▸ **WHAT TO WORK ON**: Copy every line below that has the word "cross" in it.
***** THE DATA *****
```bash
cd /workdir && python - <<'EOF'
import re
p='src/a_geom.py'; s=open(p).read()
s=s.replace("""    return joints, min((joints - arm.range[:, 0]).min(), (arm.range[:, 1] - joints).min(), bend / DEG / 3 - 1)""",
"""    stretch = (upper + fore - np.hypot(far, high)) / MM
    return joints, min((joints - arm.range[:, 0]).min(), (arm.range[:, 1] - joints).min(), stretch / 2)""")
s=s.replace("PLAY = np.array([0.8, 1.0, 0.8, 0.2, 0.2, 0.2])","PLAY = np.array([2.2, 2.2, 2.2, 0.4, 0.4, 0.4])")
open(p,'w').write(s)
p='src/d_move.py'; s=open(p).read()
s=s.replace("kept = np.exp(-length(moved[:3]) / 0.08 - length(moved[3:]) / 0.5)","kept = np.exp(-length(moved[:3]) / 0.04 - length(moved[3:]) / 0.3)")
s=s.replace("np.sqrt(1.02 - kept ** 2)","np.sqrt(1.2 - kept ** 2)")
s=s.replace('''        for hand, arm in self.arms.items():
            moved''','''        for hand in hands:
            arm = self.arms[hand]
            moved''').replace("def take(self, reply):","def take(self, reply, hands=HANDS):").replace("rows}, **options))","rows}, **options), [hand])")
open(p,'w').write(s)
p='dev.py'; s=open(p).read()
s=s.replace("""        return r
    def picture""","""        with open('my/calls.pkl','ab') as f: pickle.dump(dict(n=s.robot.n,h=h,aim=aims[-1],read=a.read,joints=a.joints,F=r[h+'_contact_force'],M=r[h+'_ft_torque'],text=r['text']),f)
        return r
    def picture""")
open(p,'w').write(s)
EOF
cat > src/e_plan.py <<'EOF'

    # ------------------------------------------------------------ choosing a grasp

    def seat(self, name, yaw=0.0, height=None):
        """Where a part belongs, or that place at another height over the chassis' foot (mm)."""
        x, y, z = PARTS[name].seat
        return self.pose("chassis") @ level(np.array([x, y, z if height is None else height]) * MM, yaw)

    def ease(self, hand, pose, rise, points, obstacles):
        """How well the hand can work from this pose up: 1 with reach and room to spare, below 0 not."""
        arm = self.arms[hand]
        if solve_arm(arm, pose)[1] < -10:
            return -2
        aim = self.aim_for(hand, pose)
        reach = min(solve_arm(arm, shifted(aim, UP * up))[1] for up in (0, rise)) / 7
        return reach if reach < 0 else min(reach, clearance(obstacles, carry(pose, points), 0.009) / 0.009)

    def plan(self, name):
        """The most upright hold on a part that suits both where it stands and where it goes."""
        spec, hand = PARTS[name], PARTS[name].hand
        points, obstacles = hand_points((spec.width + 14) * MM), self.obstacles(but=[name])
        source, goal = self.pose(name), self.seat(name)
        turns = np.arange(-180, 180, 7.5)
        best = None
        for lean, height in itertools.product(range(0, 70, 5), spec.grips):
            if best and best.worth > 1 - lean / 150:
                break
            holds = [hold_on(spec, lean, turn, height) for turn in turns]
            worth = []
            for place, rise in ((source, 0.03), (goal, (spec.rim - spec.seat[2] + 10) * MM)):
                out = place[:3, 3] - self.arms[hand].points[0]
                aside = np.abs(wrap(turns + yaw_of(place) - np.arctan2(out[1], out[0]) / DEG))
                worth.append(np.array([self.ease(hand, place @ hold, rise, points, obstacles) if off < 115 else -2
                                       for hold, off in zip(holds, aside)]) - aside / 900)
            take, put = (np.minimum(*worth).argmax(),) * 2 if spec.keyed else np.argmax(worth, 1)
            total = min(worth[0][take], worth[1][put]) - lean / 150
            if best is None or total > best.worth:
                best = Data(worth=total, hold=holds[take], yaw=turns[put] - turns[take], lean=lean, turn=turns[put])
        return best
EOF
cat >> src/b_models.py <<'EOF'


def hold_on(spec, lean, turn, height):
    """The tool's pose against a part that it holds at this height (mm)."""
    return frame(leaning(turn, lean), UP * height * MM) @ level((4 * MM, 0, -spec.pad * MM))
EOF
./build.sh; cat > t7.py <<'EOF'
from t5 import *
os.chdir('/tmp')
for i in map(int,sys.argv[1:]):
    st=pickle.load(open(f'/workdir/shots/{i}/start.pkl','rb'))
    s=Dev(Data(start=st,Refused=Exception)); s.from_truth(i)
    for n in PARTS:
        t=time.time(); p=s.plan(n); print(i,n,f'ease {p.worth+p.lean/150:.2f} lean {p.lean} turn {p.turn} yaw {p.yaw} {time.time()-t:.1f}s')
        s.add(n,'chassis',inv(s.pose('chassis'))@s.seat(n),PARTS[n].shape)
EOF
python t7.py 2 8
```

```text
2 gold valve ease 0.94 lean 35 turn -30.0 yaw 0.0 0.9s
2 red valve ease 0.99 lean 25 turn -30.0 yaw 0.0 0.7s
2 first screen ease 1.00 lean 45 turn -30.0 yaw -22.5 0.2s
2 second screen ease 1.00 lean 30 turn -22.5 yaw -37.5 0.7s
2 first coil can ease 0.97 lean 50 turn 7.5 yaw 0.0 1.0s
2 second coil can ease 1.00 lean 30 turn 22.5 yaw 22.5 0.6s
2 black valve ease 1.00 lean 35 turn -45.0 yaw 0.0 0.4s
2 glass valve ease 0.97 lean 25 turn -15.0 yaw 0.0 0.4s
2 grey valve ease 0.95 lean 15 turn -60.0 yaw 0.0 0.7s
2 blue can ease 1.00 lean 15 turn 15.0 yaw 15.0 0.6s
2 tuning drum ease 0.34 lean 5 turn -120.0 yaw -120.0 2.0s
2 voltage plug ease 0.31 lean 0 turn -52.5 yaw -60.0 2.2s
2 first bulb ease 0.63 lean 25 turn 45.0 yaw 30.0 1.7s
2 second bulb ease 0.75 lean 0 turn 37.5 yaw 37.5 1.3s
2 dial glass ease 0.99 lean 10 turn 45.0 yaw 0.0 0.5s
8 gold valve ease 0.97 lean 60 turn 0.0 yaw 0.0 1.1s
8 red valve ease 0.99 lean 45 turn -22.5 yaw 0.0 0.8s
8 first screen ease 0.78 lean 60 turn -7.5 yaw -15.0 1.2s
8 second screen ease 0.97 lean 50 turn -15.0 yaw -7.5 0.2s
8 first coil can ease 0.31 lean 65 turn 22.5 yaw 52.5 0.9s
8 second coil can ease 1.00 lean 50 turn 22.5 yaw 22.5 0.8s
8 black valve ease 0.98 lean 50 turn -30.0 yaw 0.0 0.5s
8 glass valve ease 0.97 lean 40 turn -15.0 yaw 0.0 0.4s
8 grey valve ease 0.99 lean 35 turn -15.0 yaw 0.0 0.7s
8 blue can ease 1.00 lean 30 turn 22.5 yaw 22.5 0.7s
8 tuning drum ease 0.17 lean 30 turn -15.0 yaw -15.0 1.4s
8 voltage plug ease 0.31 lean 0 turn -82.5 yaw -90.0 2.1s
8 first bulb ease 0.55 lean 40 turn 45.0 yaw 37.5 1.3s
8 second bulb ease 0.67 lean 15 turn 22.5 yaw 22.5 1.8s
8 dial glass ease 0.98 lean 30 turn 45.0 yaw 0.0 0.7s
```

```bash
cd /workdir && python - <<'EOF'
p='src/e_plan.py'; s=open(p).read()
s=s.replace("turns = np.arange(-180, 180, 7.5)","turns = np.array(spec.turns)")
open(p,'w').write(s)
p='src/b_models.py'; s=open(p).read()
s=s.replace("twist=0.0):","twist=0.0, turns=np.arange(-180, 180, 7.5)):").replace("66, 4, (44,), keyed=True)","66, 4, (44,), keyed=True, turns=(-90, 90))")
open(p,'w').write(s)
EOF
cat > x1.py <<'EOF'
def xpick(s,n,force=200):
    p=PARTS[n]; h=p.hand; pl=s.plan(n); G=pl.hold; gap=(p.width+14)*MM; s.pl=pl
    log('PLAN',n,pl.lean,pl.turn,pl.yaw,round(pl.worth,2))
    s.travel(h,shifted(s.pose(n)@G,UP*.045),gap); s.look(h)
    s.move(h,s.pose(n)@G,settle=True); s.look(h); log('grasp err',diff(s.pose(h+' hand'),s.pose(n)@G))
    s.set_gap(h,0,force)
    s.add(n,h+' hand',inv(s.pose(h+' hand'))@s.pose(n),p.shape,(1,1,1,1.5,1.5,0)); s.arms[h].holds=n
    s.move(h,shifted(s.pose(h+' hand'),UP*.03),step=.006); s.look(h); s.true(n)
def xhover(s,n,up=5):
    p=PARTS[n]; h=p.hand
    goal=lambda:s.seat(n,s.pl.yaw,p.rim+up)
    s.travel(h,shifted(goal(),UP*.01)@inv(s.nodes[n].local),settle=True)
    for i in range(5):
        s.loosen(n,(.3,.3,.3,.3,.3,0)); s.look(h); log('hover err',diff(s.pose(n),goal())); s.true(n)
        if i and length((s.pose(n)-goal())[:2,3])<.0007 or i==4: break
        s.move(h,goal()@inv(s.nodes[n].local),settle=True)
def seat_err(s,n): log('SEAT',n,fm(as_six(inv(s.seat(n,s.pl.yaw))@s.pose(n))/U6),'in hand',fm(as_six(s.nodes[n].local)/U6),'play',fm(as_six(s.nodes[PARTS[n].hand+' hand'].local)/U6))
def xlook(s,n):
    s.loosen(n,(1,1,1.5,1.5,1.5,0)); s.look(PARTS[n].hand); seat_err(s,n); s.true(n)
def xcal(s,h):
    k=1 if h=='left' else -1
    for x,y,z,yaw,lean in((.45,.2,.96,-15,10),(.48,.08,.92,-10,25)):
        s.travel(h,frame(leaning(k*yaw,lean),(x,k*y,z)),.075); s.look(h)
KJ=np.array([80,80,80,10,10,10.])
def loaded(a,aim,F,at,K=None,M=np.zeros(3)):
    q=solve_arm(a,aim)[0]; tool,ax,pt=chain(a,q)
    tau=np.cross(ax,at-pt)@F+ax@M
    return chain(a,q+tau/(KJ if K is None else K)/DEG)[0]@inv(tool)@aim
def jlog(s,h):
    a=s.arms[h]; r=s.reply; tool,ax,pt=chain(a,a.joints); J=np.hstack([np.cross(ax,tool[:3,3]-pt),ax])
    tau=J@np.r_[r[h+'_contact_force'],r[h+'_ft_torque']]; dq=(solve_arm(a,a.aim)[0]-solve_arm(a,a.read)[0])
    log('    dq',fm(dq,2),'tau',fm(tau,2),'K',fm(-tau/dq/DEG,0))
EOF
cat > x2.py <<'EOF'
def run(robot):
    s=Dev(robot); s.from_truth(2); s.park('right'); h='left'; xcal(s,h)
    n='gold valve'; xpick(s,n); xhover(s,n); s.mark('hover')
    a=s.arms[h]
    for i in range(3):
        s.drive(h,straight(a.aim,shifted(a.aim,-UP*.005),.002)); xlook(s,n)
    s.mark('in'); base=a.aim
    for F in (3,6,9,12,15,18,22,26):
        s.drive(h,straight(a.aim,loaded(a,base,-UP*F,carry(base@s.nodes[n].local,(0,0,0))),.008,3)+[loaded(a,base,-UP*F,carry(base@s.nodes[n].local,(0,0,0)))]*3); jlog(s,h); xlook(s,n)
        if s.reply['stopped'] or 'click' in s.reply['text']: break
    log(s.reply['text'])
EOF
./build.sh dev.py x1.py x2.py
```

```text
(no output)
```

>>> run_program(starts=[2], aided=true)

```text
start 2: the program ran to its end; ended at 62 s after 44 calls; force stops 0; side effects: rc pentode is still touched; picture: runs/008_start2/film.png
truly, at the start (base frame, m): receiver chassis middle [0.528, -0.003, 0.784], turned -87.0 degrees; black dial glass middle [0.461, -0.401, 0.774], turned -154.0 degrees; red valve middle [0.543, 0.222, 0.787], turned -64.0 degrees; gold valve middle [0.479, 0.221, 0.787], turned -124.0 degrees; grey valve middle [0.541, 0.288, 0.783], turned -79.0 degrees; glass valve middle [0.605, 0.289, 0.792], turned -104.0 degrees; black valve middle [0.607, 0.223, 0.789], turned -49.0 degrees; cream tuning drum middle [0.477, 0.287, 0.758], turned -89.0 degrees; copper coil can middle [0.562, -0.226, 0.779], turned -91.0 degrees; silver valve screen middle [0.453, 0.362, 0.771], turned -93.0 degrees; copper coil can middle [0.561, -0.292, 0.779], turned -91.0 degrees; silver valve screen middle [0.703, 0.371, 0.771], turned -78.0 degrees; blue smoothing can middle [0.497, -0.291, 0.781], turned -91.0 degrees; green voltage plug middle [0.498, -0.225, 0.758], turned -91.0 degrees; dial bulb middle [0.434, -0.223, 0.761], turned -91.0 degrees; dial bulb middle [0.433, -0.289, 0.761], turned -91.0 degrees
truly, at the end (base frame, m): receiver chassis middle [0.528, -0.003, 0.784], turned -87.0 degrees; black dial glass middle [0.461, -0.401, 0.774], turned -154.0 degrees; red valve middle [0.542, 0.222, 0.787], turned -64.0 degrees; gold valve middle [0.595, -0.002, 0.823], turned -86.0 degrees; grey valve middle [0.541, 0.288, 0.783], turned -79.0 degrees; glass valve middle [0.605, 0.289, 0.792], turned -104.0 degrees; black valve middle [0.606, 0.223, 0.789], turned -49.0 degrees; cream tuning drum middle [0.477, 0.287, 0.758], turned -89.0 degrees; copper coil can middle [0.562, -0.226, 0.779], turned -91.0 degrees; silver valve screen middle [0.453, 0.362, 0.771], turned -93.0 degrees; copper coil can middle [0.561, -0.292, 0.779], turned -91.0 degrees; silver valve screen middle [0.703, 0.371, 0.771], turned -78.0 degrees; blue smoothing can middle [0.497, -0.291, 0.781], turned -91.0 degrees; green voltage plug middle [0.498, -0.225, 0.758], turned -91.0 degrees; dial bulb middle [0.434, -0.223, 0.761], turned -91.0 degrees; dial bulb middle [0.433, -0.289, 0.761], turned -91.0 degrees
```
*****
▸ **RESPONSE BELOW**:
    tau=np.cross(ax,at-pt)@F+ax@M
    a=s.arms[h]; r=s.reply; tool,ax,pt=chain(a,a.joints); J=np.hstack([np.cross(ax,tool[:3,3]-pt),ax])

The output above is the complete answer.